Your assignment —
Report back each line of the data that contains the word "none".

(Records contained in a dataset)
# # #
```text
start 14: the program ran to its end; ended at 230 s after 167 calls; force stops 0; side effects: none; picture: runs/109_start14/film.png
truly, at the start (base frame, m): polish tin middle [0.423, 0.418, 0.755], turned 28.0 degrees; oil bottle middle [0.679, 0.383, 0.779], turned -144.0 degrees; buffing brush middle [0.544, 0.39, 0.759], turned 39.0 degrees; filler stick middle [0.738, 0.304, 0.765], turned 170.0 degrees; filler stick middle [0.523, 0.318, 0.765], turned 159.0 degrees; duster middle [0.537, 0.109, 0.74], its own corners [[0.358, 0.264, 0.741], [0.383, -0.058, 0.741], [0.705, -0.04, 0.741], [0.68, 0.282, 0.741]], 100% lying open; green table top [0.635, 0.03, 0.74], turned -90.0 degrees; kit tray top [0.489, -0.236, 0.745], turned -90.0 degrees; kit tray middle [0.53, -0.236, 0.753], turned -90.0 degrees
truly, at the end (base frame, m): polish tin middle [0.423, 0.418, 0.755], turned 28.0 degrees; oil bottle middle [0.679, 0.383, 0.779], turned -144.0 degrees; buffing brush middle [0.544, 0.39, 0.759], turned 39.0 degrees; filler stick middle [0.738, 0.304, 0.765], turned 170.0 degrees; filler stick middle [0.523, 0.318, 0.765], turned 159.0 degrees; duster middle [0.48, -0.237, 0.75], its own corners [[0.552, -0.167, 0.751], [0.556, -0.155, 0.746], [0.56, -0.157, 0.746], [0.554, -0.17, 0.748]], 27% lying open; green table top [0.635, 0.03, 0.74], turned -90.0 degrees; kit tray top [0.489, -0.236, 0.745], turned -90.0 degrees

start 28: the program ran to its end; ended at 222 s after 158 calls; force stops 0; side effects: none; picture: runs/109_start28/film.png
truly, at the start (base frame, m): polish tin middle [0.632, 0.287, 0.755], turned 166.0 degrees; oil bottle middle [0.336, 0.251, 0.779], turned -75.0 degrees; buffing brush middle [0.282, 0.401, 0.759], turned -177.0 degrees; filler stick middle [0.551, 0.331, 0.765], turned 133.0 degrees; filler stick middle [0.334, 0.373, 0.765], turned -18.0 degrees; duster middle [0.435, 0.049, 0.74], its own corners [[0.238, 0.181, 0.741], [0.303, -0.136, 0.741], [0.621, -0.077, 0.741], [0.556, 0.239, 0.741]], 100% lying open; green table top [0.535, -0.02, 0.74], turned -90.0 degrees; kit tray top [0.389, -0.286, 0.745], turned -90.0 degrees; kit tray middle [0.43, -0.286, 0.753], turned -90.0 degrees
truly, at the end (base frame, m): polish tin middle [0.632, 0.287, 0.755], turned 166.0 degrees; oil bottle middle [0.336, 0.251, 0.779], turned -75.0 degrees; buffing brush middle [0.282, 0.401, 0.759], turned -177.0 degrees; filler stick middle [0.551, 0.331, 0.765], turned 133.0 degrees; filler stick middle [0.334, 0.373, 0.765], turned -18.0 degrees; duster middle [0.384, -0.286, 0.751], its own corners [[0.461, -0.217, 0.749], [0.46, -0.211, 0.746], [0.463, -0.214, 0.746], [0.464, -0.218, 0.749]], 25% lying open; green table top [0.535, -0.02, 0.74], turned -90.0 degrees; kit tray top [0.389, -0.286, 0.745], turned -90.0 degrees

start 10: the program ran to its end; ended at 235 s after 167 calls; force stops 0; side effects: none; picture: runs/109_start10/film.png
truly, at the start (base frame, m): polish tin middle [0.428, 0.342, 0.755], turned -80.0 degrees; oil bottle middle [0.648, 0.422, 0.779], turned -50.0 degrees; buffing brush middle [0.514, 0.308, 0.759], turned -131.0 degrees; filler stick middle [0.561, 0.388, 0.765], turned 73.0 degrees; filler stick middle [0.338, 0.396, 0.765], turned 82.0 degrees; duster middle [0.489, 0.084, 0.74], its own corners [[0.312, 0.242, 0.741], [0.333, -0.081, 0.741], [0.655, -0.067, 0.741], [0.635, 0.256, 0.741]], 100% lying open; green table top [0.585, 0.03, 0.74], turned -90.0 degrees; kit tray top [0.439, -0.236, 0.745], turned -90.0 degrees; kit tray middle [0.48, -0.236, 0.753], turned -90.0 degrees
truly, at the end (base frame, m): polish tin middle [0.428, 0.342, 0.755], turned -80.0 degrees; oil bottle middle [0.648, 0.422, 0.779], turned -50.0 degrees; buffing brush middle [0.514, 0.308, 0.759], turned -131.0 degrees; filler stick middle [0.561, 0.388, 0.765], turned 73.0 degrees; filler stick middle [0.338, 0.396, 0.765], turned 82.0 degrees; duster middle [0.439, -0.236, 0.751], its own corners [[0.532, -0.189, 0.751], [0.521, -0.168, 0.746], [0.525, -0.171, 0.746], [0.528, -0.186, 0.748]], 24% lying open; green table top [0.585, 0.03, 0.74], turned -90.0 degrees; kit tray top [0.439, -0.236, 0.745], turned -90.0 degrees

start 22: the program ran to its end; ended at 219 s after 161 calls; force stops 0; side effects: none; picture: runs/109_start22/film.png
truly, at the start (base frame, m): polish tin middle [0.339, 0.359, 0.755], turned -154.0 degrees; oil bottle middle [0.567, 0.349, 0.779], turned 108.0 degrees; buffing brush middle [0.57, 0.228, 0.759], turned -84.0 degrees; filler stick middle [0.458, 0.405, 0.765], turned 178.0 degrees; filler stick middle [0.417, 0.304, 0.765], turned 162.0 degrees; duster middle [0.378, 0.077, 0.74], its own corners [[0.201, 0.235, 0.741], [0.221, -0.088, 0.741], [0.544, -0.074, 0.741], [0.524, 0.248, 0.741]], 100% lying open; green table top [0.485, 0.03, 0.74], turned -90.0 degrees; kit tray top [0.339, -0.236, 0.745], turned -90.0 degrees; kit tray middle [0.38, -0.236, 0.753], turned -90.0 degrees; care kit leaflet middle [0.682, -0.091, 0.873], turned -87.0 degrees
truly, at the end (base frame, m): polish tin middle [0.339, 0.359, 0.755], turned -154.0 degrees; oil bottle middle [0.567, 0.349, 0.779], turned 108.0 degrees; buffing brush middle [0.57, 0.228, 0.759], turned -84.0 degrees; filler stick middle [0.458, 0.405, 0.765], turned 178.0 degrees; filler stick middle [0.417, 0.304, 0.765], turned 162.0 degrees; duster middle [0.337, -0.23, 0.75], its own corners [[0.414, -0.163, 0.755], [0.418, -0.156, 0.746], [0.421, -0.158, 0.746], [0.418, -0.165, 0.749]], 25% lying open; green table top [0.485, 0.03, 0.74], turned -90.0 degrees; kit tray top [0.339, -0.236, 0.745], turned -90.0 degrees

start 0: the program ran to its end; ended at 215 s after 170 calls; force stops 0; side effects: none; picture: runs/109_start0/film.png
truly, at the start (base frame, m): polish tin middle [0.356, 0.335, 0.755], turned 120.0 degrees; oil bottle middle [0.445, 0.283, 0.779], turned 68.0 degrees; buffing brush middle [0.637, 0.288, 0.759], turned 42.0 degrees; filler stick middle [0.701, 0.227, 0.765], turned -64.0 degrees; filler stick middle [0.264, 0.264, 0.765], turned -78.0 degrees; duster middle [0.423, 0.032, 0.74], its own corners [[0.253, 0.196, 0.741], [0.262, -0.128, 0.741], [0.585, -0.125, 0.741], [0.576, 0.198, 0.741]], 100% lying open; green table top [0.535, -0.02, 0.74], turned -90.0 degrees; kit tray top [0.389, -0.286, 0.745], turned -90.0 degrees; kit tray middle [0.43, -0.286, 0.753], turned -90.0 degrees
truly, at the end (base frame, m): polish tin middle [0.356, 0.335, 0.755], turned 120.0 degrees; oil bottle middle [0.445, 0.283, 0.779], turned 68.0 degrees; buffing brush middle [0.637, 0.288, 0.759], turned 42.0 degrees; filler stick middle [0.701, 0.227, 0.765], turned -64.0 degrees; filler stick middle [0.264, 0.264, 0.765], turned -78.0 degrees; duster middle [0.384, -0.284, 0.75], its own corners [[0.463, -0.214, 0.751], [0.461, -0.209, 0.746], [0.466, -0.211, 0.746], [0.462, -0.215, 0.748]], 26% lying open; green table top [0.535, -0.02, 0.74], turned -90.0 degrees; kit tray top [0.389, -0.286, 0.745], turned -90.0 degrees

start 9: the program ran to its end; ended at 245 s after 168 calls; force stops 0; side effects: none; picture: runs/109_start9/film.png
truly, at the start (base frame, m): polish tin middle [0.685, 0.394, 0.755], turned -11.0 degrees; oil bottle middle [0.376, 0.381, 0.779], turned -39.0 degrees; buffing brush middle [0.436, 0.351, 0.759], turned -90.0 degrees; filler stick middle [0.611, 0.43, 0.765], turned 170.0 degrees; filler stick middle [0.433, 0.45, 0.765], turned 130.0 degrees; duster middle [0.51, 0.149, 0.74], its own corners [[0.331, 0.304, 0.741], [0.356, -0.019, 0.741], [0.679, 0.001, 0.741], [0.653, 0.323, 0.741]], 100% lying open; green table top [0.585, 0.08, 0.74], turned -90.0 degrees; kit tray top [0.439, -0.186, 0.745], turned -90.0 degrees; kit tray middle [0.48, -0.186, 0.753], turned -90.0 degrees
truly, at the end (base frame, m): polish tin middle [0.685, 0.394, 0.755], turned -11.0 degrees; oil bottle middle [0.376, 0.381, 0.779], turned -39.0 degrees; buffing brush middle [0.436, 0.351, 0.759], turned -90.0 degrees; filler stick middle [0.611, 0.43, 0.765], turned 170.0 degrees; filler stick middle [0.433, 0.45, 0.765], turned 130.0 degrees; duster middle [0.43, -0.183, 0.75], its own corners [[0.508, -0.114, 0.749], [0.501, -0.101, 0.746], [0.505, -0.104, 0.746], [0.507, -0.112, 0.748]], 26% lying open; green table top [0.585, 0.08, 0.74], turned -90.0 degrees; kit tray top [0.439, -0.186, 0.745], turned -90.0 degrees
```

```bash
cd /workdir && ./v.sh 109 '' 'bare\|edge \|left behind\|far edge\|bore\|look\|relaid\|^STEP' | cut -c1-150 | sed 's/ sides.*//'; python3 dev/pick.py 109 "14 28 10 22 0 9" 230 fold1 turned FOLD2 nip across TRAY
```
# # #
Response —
start 14: the program ran to its end; ended at 230 s after 167 calls; force stops 0; side effects: none; picture: runs/109_start14/film.png
start 28: the program ran to its end; ended at 222 s after 158 calls; force stops 0; side effects: none; picture: runs/109_start28/film.png
start 10: the program ran to its end; ended at 235 s after 167 calls; force stops 0; side effects: none; picture: runs/109_start10/film.png
start 22: the program ran to its end; ended at 219 s after 161 calls; force stops 0; side effects: none; picture: runs/109_start22/film.png
start 0: the program ran to its end; ended at 215 s after 170 calls; force stops 0; side effects: none; picture: runs/109_start0/film.png
start 9: the program ran to its end; ended at 245 s after 168 calls; force stops 0; side effects: none; picture: runs/109_start9/film.png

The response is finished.